Marília recuou um passo, fugindo do olhar intenso dele.
“Vou me lavar.”
Antes mesmo de dar dois passos, Inácio segurou sua mão, abraçando-a por trás, com a respiração pesada: “Vamos continuar.”
O corpo de Marília ficou tenso por um instante.
Antes que ela pudesse recusar, o beijo de Inácio já pousava em seu rosto e pescoço...
“Eu não quero...”
Marília imediatamente tentou afastá-lo.
Inácio parou, respirando com dificuldade.
Não sabia por que, mas desde a primeira vez com Marília, ele se tornara cada vez mais incapaz de se controlar, e seu desejo só aumentava.
“Por quê?” A voz dele soou rouca.
Antes que ela respondesse, ele perguntou novamente: “Se você não queria, por que voltou para me provocar?”
“O que você realmente quer? Me diga!!”
“Tudo o que eu puder te dar, eu dou!”
Inácio nunca estivera tão perdido como agora.
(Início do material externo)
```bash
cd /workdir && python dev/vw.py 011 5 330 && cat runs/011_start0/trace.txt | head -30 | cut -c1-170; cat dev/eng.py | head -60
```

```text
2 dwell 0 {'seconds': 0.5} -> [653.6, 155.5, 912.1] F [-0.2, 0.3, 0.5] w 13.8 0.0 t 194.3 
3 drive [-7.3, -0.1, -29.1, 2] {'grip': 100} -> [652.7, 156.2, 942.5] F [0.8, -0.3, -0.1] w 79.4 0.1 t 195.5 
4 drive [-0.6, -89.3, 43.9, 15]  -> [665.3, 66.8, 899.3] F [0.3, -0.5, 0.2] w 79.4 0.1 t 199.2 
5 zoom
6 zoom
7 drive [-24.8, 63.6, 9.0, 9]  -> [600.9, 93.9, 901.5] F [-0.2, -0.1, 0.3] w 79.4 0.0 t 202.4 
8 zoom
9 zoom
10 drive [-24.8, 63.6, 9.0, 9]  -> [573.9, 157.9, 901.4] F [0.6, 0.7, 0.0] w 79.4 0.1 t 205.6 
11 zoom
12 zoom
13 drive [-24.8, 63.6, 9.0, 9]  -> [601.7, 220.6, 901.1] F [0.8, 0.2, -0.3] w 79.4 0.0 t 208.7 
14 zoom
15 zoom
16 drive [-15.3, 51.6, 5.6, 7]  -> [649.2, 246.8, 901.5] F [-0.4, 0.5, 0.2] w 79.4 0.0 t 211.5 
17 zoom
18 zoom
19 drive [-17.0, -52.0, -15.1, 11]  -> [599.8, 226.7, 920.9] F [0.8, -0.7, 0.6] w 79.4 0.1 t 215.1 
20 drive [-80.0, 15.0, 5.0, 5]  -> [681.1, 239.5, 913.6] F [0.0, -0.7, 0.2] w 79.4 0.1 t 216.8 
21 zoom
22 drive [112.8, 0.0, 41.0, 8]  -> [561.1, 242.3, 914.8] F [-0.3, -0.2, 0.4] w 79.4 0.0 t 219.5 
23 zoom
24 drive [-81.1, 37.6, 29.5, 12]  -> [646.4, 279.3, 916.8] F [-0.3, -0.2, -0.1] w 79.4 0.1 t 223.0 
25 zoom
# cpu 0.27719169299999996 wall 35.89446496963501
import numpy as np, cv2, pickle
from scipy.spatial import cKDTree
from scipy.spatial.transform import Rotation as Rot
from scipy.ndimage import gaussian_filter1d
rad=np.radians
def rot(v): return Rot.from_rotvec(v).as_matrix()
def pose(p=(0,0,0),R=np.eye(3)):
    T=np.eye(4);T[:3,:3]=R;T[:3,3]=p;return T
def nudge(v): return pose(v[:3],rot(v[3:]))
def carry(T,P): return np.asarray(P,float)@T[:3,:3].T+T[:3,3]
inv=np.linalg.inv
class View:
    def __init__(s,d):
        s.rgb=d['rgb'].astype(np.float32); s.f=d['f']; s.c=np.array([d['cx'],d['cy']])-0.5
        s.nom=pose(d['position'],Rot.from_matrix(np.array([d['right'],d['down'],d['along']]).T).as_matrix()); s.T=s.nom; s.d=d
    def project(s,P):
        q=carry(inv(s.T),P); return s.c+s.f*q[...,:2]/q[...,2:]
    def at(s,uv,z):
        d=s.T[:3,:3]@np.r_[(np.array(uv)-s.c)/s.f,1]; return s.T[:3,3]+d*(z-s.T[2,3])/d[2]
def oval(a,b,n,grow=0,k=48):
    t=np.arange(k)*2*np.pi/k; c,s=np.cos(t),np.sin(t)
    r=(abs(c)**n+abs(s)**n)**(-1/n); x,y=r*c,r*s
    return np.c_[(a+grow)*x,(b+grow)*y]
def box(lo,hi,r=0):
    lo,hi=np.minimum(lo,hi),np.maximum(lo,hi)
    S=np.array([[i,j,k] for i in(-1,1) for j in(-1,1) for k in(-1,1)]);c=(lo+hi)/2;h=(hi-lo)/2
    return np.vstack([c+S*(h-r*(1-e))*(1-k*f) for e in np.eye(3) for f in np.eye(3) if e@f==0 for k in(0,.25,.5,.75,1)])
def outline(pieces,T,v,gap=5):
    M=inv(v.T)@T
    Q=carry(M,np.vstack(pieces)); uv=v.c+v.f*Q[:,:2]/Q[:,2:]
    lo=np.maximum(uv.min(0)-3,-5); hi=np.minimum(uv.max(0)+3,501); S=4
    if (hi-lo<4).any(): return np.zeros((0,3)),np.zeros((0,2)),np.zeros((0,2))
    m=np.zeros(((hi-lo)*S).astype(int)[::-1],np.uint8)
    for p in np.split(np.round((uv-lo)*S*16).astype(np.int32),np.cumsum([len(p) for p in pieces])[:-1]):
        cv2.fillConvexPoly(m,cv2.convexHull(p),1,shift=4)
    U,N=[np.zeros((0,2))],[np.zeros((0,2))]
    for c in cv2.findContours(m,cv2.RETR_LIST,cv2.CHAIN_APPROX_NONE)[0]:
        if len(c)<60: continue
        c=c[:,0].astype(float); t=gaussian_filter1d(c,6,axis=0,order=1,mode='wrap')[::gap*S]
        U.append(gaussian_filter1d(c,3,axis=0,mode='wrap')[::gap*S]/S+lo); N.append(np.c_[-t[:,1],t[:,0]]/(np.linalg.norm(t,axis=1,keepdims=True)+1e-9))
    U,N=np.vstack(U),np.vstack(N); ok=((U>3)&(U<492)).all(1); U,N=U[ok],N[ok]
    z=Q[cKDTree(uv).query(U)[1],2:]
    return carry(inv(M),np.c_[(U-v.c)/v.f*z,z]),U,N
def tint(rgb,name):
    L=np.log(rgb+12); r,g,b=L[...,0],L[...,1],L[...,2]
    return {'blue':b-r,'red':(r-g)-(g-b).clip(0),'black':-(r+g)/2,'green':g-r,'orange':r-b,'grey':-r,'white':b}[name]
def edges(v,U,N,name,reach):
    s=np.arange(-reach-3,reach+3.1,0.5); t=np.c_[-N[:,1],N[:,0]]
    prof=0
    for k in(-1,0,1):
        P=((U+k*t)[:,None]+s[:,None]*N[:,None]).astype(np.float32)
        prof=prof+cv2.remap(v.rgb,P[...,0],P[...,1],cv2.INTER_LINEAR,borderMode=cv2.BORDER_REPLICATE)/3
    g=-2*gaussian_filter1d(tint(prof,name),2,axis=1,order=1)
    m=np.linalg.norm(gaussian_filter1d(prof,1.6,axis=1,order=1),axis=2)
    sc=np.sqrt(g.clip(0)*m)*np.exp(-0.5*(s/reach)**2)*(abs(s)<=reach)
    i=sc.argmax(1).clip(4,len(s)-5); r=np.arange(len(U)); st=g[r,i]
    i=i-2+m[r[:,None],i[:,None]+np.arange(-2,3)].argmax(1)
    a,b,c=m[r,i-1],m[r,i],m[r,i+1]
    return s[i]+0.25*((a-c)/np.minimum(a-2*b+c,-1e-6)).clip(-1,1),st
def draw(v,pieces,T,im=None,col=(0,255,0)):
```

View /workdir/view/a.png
Ele havia mandado investigar o passado de Marília, sabia do trabalho dela no exterior, também sabia que ela morara com Emílio por quatro ou cinco anos.
Mas não fazia ideia do motivo de ela ter voltado de repente, e ainda por cima, para junto dele.
O abraço de Inácio se apertou, fazendo o ombro de Marília doer.
“Me solte.”
Inácio recusou; sentia que, se soltasse, ela desapareceria novamente.
Enquanto os dois permaneciam nesse impasse, o som da campainha no andar de baixo interrompeu tudo.
Inácio trocou de roupa e desceu.
Clarissa já o aguardava lá embaixo e, ao vê-lo, apressou-se em aproximar-se.
“Inácio, hoje, de qualquer jeito, quero que traga aquela criança para me ver.”
Dias atrás, ao saber que Inácio trouxera uma criança para casa, ela mandou investigar. Mas Inácio fora tão cauteloso que, até agora, ela não descobrira nada sobre a criança.
Ao perceber o motivo da visita, Inácio respondeu friamente: “A criança não é minha.”
Um turbilhão passou pela cabeça de Clarissa.